Sulla tomba di Hina Saleem

Mi chiamavo Hina Saleem, ero nata in Pakistan da genitori pakistani, ma cresciuta in Italia a Brescia.
Certo figlia di quella cultura, certo secondo la mia famiglia apparteneva a quella cultura, ma ne ho anche vissuta un’altra insieme alle mie amiche italiane vivevo quella occidentale.
Ero una ragazza musulmana perché nata da una famiglia musulmana , ma mi identificavo nella società occidentale, mi sentivo a casa mia a Brescia. Volevo vivere esattamente come vivevano tutte le altre mie amiche.
Volevo avere un ragazzo italiano, uscire, andare a ballare in discoteca.
Solo che alla mia famiglia non stava bene!
A quella famiglia che credeva che io dovessi rispettare una cultura, delle tradizioni alle quali io non avevo deciso di appartenere.
Si facevano parte della mia storia familiare, ma credevo di poter avere il diritto di scegliere se dovessero essere quelle alle quali volevo improntare la mia vita. Ero andata a convivere e mi ero fidanzata precedentemente con un ragazzo italiano.Mio padre non era d’accordo, avrebbe voluto farmi sposare un ragazzo pakistano con un matrimonio combinato.
Questa non sarebbe neanche una storia così particolare. Chissà quanti genitori non hanno approvato le libere scelte dei propri figli. Chissà quante famiglie si sono scontrate anche duramente con loro per questo.
Se non fosse per quello che mi è costato.
Mio padre non mi ha tolto la parola, mio padre non mi ha cacciata di casa.
Venti coltellate, sgozzata e seppellita nel giardino di casa.
Così è finita la mia vita, questo il prezzo che ho dovuto pagare.
L’uomo che mi ha ucciso è il mio stesso padre.
Qualche anno dopo mio fratello ha deciso di far rimuovere la fotografia dalla mia tomba perché a suo avviso ero troppo poco vestita.
Oggi il mondo celebra la giornata internazionale per l’eliminazione della violenza contro le donne. Ci si riempie la bocca di tante parole, ci sono tanti luoghi comuni di tante presunte femministe e uomini ipocriti in tutto il mondo.
Ma mi chiedo se oggi in Italia vengo ancora ricordata, se oggi in Italia si pensa alle tante donne che vivono la mia condizione.
Se si pensa che in Italia ci sono molte ragazze che vivono in famiglie come la mia, e sulle cui libertà e sui cui diritti è giusto porsi delle domande.

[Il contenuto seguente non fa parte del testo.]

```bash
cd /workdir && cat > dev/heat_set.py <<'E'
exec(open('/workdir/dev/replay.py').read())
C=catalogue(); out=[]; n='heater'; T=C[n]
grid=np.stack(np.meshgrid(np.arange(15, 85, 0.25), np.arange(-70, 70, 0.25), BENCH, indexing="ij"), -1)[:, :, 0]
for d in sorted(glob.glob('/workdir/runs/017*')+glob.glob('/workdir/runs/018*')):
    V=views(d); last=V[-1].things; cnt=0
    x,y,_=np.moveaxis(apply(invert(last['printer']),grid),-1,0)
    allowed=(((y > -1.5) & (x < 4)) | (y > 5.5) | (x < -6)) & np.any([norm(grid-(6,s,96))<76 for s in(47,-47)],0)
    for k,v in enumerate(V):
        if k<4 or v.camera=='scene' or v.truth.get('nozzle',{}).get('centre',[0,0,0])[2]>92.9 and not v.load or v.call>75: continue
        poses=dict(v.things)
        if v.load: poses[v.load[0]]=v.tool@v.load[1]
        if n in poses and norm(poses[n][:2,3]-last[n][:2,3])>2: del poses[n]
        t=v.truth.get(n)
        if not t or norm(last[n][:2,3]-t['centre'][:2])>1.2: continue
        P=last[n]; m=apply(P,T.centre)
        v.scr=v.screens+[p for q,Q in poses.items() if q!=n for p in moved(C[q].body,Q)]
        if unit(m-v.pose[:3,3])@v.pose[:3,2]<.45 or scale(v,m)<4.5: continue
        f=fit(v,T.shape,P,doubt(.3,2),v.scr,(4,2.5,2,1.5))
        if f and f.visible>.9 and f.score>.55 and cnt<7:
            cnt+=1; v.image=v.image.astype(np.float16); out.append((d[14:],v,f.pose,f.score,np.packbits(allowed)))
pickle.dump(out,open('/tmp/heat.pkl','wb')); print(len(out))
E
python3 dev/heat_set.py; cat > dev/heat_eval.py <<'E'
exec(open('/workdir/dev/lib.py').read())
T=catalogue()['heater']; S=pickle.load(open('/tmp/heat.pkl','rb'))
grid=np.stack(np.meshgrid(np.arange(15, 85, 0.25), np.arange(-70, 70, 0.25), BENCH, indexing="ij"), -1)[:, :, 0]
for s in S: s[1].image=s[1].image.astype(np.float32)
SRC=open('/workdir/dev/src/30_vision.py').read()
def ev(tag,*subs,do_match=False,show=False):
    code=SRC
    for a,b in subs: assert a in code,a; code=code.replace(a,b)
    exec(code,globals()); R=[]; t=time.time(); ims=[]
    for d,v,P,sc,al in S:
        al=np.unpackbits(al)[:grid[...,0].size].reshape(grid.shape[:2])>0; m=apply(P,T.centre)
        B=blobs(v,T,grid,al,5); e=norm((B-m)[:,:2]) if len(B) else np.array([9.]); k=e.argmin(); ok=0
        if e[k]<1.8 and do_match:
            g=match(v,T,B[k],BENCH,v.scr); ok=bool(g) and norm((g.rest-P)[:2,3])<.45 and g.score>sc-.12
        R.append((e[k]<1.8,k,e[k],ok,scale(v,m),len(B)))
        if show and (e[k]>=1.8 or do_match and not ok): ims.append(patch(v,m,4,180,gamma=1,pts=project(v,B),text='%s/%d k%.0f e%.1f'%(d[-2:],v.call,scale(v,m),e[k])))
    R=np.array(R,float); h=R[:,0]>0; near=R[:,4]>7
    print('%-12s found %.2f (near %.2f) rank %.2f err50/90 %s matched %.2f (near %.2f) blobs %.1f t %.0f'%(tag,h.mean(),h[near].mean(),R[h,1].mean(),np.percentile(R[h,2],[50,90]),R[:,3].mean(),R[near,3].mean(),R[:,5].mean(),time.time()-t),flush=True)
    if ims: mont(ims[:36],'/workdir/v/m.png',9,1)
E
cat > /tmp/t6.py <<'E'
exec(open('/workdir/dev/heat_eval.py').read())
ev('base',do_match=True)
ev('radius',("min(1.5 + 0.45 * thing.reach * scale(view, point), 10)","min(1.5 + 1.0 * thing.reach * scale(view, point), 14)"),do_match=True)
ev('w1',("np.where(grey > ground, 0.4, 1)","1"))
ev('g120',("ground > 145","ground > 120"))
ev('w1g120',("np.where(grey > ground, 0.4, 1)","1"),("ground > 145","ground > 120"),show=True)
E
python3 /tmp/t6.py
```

Non perché siano tutte uguali le persone nei comportamenti e nelle idee, ma perché è giusto che si vigili sulla libertà e la garanzia del suo mantenimento, se si vuole parlare di libertà e rispetto per tutte le donne con serietà lo stato deve garantire la libertà anche di quelle come me.
Mi chiamavo Hina Saleem. Forse oggi qualcuno si ricorda ancora di me.